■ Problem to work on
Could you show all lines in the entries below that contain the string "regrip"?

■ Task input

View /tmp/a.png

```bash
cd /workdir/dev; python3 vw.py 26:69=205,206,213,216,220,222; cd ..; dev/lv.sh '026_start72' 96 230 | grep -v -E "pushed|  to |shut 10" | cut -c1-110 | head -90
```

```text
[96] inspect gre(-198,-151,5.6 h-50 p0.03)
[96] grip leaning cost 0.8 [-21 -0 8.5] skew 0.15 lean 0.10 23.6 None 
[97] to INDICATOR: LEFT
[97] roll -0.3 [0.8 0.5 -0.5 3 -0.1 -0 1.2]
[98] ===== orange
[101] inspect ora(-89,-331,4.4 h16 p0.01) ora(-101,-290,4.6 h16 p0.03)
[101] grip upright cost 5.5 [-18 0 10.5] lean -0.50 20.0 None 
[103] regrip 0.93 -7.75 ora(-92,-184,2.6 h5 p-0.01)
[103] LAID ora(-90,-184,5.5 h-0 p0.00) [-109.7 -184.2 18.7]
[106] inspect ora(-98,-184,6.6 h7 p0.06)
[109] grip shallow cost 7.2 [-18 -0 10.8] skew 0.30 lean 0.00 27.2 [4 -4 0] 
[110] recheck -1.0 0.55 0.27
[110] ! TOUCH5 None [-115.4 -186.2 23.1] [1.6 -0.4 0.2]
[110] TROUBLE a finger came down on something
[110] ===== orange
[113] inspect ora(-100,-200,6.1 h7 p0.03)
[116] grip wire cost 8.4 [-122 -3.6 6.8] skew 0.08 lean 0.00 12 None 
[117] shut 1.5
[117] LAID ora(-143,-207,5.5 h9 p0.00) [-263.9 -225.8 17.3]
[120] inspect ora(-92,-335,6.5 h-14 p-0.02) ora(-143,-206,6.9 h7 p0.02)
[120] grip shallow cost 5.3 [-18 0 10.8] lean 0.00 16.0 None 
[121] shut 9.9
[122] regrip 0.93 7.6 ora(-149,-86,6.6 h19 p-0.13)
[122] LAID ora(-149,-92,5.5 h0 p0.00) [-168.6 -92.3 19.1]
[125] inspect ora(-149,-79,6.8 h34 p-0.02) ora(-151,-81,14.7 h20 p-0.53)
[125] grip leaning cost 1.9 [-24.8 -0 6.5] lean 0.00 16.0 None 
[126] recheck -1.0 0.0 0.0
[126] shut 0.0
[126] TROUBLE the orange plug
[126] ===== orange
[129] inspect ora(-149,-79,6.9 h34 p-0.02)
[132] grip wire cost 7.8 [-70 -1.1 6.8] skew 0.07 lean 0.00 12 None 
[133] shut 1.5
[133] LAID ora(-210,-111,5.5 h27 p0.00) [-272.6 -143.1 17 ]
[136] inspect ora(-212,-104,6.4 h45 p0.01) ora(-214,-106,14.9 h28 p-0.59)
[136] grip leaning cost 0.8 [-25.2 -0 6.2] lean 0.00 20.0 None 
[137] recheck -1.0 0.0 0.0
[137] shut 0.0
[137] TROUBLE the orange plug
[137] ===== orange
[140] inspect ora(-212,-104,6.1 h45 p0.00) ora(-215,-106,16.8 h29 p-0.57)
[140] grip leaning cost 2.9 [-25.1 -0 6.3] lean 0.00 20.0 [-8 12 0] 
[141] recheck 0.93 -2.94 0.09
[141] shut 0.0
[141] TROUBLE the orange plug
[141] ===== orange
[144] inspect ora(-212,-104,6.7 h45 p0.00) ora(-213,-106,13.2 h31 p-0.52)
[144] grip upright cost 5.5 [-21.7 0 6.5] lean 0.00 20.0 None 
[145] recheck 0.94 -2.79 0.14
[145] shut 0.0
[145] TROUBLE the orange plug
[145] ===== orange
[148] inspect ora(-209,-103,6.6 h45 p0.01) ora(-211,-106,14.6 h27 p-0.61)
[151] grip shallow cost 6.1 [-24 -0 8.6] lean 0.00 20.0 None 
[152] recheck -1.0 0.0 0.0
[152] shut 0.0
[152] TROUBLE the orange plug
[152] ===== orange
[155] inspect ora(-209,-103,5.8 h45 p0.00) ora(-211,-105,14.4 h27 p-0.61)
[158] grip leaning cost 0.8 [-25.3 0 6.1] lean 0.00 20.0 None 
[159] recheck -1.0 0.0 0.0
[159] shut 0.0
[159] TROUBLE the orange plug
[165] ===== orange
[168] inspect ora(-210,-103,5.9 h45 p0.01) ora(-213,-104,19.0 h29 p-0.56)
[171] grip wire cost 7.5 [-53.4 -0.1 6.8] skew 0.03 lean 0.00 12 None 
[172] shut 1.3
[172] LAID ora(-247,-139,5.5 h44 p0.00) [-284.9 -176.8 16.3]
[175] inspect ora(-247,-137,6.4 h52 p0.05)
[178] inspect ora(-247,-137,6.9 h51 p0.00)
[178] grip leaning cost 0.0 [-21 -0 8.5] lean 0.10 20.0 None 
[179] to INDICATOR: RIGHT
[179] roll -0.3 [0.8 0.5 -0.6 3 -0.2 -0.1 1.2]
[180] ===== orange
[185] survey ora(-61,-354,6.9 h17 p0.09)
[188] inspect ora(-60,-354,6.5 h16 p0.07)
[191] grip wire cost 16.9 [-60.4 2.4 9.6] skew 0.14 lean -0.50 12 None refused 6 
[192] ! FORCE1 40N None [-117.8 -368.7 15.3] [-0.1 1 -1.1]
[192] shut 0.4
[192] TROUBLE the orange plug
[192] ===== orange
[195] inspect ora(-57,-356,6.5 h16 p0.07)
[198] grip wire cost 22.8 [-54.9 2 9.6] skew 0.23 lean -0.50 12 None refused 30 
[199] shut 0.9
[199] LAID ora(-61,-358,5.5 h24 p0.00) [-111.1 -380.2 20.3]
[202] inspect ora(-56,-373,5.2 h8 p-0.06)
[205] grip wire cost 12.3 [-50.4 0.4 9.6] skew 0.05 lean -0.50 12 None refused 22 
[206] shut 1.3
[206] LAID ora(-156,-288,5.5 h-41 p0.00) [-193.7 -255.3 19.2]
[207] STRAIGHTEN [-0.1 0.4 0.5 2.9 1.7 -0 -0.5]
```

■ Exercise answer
[103] regrip 0.93 -7.75 ora(-92,-184,2.6 h5 p-0.01)
[122] regrip 0.93 7.6 ora(-149,-86,6.6 h19 p-0.13)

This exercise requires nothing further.